Little do we know how popular cloud services such as Google, Yahoo, Bing, Twitter, Facebook, Pinterest, LinkedIn, Google+ and Web-based email have not only improved the way people interconnect, socialize and do business, they also help improve our search for information on the Web.
But they have, and significantly so. Because computers and networks remember everything we do when we punch a keyboard, click on a Website or touch a virtual keyboard, those massive logs of data saved by networks are now leading us into a new world of search: graph search.
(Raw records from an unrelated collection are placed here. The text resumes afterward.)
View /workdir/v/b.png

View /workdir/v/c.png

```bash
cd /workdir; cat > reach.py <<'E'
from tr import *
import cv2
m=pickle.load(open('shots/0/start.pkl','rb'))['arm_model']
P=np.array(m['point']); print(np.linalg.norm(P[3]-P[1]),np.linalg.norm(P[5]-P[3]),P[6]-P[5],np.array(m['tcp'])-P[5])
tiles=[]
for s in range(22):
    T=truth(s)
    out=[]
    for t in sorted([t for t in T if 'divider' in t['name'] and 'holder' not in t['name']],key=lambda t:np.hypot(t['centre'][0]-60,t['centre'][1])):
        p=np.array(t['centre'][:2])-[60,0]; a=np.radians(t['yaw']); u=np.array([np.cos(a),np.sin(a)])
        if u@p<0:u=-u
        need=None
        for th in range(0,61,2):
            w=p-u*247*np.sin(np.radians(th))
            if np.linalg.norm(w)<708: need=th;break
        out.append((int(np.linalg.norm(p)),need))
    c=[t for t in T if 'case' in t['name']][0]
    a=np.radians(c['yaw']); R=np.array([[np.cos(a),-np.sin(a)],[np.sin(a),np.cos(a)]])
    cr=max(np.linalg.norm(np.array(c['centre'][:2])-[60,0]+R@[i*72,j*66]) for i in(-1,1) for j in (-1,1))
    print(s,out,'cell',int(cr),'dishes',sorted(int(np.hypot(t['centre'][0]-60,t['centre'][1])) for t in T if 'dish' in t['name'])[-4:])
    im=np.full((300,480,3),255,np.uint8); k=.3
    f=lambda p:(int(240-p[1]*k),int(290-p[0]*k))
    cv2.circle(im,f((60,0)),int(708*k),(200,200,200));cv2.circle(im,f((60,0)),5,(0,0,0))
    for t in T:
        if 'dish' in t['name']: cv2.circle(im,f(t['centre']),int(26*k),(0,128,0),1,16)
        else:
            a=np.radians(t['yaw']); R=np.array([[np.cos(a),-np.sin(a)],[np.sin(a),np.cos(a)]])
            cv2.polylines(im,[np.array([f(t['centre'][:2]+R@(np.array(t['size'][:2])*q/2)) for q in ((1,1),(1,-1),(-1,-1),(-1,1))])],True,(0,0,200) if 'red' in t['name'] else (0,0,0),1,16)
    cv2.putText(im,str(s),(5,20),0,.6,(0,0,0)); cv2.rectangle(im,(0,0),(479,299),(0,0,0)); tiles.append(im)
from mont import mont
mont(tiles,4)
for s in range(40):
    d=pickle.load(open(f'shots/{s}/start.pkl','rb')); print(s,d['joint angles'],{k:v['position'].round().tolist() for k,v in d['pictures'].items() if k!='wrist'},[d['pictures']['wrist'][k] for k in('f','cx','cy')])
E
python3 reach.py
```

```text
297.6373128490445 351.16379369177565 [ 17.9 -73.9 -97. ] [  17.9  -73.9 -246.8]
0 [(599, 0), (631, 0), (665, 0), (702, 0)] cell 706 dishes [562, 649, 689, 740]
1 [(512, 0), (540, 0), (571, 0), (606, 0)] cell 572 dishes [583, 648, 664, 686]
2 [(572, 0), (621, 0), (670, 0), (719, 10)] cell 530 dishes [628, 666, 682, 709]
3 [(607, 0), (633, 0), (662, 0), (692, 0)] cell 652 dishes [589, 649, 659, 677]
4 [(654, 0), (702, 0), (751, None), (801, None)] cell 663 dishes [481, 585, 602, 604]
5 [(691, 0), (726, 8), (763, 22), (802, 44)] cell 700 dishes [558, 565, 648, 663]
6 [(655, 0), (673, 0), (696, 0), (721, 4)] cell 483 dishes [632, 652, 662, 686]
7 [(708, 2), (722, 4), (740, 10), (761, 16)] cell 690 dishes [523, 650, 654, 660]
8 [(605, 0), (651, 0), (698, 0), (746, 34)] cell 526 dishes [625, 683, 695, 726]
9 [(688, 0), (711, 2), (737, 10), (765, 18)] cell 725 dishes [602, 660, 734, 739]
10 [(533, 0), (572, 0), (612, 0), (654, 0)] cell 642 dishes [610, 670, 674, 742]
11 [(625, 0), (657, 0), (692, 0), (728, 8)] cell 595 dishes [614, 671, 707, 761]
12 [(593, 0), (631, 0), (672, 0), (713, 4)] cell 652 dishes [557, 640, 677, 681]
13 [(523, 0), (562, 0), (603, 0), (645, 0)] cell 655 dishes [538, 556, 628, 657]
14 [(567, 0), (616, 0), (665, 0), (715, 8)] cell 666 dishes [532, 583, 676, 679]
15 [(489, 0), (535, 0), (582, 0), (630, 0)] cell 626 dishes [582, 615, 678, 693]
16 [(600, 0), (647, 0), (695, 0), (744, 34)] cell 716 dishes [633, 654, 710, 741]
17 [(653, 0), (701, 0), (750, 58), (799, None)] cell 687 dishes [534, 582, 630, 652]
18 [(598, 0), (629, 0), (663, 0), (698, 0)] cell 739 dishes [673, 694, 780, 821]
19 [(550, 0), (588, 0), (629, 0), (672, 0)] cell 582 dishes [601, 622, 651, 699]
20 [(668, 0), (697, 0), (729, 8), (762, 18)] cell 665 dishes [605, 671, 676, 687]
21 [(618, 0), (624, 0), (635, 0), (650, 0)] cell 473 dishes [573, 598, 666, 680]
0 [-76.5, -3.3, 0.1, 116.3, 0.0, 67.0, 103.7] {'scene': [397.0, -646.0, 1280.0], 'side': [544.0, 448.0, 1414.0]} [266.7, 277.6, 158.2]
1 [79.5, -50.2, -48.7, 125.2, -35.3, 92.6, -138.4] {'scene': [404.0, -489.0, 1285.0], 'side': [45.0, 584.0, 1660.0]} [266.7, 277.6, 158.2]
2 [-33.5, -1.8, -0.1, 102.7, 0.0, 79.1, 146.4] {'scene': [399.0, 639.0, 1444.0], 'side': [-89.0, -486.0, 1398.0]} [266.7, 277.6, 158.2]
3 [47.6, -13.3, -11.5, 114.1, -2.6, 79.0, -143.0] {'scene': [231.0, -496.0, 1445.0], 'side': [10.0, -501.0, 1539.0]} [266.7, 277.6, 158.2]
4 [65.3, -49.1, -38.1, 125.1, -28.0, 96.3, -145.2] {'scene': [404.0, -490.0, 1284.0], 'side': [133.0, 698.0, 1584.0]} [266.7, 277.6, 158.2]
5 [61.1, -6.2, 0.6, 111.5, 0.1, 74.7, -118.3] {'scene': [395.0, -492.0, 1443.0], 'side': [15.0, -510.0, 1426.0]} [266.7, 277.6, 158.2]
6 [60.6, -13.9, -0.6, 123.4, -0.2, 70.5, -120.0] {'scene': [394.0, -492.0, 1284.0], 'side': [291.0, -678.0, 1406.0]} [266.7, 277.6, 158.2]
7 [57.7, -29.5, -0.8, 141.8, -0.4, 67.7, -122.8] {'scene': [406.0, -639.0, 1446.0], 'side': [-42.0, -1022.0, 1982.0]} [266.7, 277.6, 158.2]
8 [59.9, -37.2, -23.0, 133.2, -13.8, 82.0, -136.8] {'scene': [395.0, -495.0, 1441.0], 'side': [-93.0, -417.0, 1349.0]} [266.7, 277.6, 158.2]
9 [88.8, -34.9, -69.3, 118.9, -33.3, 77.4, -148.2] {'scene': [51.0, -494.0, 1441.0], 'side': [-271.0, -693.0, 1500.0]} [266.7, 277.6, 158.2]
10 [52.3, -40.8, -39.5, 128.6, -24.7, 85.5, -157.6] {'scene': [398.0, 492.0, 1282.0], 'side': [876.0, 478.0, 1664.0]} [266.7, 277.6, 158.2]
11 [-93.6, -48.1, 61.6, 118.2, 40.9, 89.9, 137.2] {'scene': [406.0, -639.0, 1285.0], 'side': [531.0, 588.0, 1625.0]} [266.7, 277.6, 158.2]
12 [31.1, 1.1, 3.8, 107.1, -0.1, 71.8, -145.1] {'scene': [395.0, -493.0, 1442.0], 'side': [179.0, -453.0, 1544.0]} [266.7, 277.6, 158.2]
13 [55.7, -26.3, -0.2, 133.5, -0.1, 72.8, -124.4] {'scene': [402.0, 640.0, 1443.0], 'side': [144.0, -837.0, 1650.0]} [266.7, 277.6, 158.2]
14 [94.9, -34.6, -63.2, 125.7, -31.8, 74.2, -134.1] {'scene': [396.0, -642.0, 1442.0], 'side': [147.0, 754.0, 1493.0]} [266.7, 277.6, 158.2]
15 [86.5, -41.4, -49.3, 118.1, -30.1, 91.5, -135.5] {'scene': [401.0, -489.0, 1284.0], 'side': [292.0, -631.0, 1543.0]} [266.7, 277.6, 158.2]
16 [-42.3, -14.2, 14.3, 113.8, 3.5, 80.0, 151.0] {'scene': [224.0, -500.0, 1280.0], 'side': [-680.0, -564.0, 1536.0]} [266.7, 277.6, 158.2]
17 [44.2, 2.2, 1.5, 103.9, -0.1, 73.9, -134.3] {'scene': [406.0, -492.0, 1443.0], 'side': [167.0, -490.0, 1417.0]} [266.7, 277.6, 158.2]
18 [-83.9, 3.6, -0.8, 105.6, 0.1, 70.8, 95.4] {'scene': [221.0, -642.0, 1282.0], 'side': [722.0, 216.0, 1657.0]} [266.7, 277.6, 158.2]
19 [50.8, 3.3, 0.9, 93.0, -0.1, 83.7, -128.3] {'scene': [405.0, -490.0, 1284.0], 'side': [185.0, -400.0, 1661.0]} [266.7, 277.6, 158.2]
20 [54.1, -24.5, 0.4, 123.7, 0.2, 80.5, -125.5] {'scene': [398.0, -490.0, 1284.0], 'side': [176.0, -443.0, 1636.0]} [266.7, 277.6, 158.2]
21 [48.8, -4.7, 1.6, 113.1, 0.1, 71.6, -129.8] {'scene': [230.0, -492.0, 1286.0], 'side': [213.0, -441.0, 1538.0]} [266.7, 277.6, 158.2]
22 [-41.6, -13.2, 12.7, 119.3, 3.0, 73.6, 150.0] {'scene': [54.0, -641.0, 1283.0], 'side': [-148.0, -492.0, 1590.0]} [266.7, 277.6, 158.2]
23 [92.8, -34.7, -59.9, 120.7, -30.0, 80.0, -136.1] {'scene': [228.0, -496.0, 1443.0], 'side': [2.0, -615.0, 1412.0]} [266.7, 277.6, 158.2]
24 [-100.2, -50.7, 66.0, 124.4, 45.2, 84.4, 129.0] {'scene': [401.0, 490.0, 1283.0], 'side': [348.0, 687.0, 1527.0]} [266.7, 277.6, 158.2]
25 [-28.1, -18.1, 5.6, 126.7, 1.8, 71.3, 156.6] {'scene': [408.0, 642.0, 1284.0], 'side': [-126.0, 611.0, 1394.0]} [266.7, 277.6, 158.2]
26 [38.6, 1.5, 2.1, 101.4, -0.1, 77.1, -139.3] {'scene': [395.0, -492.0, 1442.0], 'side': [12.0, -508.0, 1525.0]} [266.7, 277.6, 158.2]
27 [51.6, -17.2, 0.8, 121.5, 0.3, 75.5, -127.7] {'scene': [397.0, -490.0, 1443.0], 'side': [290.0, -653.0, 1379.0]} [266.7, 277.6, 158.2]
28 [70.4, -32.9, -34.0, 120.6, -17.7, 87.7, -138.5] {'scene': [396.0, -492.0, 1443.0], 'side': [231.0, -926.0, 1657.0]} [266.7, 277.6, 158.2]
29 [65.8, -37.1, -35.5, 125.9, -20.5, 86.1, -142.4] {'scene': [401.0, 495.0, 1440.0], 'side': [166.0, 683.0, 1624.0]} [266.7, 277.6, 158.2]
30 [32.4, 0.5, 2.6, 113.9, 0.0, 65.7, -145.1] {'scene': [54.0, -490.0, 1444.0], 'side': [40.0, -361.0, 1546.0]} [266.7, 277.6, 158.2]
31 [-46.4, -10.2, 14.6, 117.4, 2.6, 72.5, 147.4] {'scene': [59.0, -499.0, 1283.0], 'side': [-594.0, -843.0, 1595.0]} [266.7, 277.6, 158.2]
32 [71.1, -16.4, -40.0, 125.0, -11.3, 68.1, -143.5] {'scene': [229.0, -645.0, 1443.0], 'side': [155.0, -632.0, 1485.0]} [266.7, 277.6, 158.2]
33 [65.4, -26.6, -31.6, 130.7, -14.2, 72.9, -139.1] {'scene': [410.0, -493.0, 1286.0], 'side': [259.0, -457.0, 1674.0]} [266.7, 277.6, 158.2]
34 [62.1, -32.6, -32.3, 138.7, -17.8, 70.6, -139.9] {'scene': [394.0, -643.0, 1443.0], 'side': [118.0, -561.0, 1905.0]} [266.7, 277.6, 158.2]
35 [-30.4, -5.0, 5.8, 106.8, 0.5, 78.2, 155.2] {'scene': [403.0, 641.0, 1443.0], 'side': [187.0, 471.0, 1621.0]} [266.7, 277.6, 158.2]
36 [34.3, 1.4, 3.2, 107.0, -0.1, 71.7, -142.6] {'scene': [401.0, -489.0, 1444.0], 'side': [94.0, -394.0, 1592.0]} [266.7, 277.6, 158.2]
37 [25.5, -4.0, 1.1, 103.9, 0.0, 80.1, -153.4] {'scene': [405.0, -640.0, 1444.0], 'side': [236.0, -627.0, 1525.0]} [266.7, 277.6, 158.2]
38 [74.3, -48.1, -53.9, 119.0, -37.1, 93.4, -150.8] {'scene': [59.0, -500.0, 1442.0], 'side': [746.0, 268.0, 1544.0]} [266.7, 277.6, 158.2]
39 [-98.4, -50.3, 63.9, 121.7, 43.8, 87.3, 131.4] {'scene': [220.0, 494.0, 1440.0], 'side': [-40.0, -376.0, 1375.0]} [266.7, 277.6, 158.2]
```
Graph search, an open-source database project built on all the networking we do online every day, is the most far-reaching search IT to go mainstream since Google started storing up and ranking Websites more than a decade ago. Basically, a graph search database anonymously uses all the contacts in all the networks in which you work to help you find information. Anything you touch, any service you use and anything people in your networks touch eventually can help speed information back to you. It avoids anything non-relevant that would slow down the search.
How It Stands Apart From Standard Databases
Here's a typical use case: You might be looking for a particular type of restaurant in New York City--say Vietnamese. Using a graph search engine--let's deploy the one now powering Facebook's internal search--you enter a query (i.e., "Vietnamese restaurant in midtown Manhattan"); the graph search database then connects all the dots in your friends' accounts and identifies whether they've talked about, photographed or reviewed Vietnamese restaurants in midtown Manhattan. It looks at previous queries about Vietnamese restaurants you have made yourself in the past, it looks at the local geographic area where you currently are, and then it delivers those search results to you in microseconds.
The result is that you get a much more relevant type of search via people with whom you are connected--not a list of Web pages based on keywords that may or may not satisfy your query.
Rapidly Gaining Market Share
Graph databases are rapidly growing in usage, although most people are not aware of them. From Websites adding social-network features to telecoms providing personalized customer services to bioinformatics research, organizations are adopting graph databases as an efficient way to model and query already-connected data. Most of the growth of the genre thus far has been the result of word-of-mouth among database admins and CTOs.
Facebook put graph search on the mainstream IT map last January when Mark Zuckerberg announced it was going into early adopters' accounts. In July it went into general availability on the site. Other companies are now coming out with their own versions of the database based on the open-source model.
The world’s largest social network also revealed on Oct. 15 that it is planning to roll out Graph Search for its iOS application and for its Messenger app. That is expected to happen sometime in November.
Interestingly, although Facebook has made graph search widely known and freely available within its own environment, the social network did not invent the technology; it started as an open-source project in the late 1990s.
Pioneer of Graph Search Database: Neo Technology
Neo Technology researchers in Sweden have pioneered graph databases--they’ve been working on them since 2000--and have been instrumental in bringing them to a growing number of enterprises worldwide. Among those are Global 2000 companies such as Cisco Systems, Accenture, Deutsche Telekom and Telenor.
Neo Technology recently conducted its second annual GraphConnect conference in San Francisco (Oct. 3 and 4) to gather some of its developer community and customers and talk about continuing development of the platform.